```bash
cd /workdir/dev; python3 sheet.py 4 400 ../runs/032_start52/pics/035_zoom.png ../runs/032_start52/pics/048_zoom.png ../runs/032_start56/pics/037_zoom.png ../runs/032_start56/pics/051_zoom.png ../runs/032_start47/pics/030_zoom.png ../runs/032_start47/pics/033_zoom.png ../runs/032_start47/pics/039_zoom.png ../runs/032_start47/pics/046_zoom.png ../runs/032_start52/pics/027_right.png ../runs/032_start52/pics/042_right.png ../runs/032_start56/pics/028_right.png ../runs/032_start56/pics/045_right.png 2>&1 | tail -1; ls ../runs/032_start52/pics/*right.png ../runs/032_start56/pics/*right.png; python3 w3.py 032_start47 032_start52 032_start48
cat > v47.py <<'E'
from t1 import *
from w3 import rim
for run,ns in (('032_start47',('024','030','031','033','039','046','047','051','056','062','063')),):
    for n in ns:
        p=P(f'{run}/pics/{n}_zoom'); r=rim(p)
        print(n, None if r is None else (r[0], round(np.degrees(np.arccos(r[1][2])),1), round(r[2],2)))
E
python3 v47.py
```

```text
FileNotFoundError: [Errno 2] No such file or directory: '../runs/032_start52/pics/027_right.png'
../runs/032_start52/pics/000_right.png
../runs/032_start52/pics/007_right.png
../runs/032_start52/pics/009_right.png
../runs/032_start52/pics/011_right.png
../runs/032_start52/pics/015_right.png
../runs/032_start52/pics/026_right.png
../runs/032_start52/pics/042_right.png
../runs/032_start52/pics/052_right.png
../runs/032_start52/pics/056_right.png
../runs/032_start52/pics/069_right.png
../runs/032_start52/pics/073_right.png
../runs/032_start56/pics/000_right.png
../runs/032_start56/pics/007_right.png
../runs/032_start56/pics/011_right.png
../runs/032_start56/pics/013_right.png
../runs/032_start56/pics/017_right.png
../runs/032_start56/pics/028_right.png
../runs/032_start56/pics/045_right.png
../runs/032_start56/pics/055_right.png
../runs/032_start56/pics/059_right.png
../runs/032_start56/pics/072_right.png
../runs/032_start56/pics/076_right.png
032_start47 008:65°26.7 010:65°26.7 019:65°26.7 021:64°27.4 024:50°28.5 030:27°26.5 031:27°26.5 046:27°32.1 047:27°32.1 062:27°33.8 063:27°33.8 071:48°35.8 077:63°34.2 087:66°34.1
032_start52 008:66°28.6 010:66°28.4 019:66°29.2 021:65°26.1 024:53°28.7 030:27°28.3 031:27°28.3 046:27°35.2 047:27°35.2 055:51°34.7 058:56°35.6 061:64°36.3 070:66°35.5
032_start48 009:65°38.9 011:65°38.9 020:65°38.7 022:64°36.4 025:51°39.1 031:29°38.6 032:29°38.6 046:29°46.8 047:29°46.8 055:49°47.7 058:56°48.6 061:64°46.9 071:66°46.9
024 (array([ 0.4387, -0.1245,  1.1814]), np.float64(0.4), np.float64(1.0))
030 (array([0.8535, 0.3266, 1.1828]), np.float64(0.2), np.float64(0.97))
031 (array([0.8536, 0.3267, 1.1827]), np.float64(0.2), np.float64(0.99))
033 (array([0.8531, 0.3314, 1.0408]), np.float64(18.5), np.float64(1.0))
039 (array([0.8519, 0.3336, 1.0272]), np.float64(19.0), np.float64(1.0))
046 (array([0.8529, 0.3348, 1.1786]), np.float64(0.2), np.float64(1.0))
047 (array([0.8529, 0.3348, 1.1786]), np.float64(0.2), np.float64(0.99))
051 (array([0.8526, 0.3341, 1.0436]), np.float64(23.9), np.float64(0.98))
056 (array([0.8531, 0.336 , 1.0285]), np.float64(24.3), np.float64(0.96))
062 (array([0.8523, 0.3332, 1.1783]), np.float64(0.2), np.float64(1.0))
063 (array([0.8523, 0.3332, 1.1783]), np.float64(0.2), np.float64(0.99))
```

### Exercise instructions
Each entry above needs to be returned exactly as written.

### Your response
```bash
cd /workdir/dev; python3 sheet.py 4 400 ../runs/032_start52/pics/035_zoom.png ../runs/032_start52/pics/048_zoom.png ../runs/032_start56/pics/037_zoom.png ../runs/032_start56/pics/051_zoom.png ../runs/032_start47/pics/030_zoom.png ../runs/032_start47/pics/033_zoom.png ../runs/032_start47/pics/039_zoom.png ../runs/032_start47/pics/046_zoom.png ../runs/032_start52/pics/027_right.png ../runs/032_start52/pics/042_right.png ../runs/032_start56/pics/028_right.png ../runs/032_start56/pics/045_right.png 2>&1 | tail -1; ls ../runs/032_start52/pics/*right.png ../runs/032_start56/pics/*right.png; python3 w3.py 032_start47 032_start52 032_start48
cat > v47.py <<'E'
from t1 import *
from w3 import rim
for run,ns in (('032_start47',('024','030','031','033','039','046','047','051','056','062','063')),):
    for n in ns:
        p=P(f'{run}/pics/{n}_zoom'); r=rim(p)
        print(n, None if r is None else (r[0], round(np.degrees(np.arccos(r[1][2])),1), round(r[2],2)))
E
python3 v47.py
```

```text
FileNotFoundError: [Errno 2] No such file or directory: '../runs/032_start52/pics/027_right.png'
../runs/032_start52/pics/000_right.png
../runs/032_start52/pics/007_right.png
../runs/032_start52/pics/009_right.png
../runs/032_start52/pics/011_right.png
../runs/032_start52/pics/015_right.png
../runs/032_start52/pics/026_right.png
../runs/032_start52/pics/042_right.png
../runs/032_start52/pics/052_right.png
../runs/032_start52/pics/056_right.png
../runs/032_start52/pics/069_right.png
../runs/032_start52/pics/073_right.png
../runs/032_start56/pics/000_right.png
../runs/032_start56/pics/007_right.png
../runs/032_start56/pics/011_right.png
../runs/032_start56/pics/013_right.png
../runs/032_start56/pics/017_right.png
../runs/032_start56/pics/028_right.png
../runs/032_start56/pics/045_right.png
../runs/032_start56/pics/055_right.png
../runs/032_start56/pics/059_right.png
../runs/032_start56/pics/072_right.png
../runs/032_start56/pics/076_right.png
032_start47 008:65°26.7 010:65°26.7 019:65°26.7 021:64°27.4 024:50°28.5 030:27°26.5 031:27°26.5 046:27°32.1 047:27°32.1 062:27°33.8 063:27°33.8 071:48°35.8 077:63°34.2 087:66°34.1
032_start52 008:66°28.6 010:66°28.4 019:66°29.2 021:65°26.1 024:53°28.7 030:27°28.3 031:27°28.3 046:27°35.2 047:27°35.2 055:51°34.7 058:56°35.6 061:64°36.3 070:66°35.5
032_start48 009:65°38.9 011:65°38.9 020:65°38.7 022:64°36.4 025:51°39.1 031:29°38.6 032:29°38.6 046:29°46.8 047:29°46.8 055:49°47.7 058:56°48.6 061:64°46.9 071:66°46.9
024 (array([ 0.4387, -0.1245,  1.1814]), np.float64(0.4), np.float64(1.0))
030 (array([0.8535, 0.3266, 1.1828]), np.float64(0.2), np.float64(0.97))
031 (array([0.8536, 0.3267, 1.1827]), np.float64(0.2), np.float64(0.99))
033 (array([0.8531, 0.3314, 1.0408]), np.float64(18.5), np.float64(1.0))
039 (array([0.8519, 0.3336, 1.0272]), np.float64(19.0), np.float64(1.0))
046 (array([0.8529, 0.3348, 1.1786]), np.float64(0.2), np.float64(1.0))
047 (array([0.8529, 0.3348, 1.1786]), np.float64(0.2), np.float64(0.99))
051 (array([0.8526, 0.3341, 1.0436]), np.float64(23.9), np.float64(0.98))
056 (array([0.8531, 0.336 , 1.0285]), np.float64(24.3), np.float64(0.96))
062 (array([0.8523, 0.3332, 1.1783]), np.float64(0.2), np.float64(1.0))
063 (array([0.8523, 0.3332, 1.1783]), np.float64(0.2), np.float64(0.99))
```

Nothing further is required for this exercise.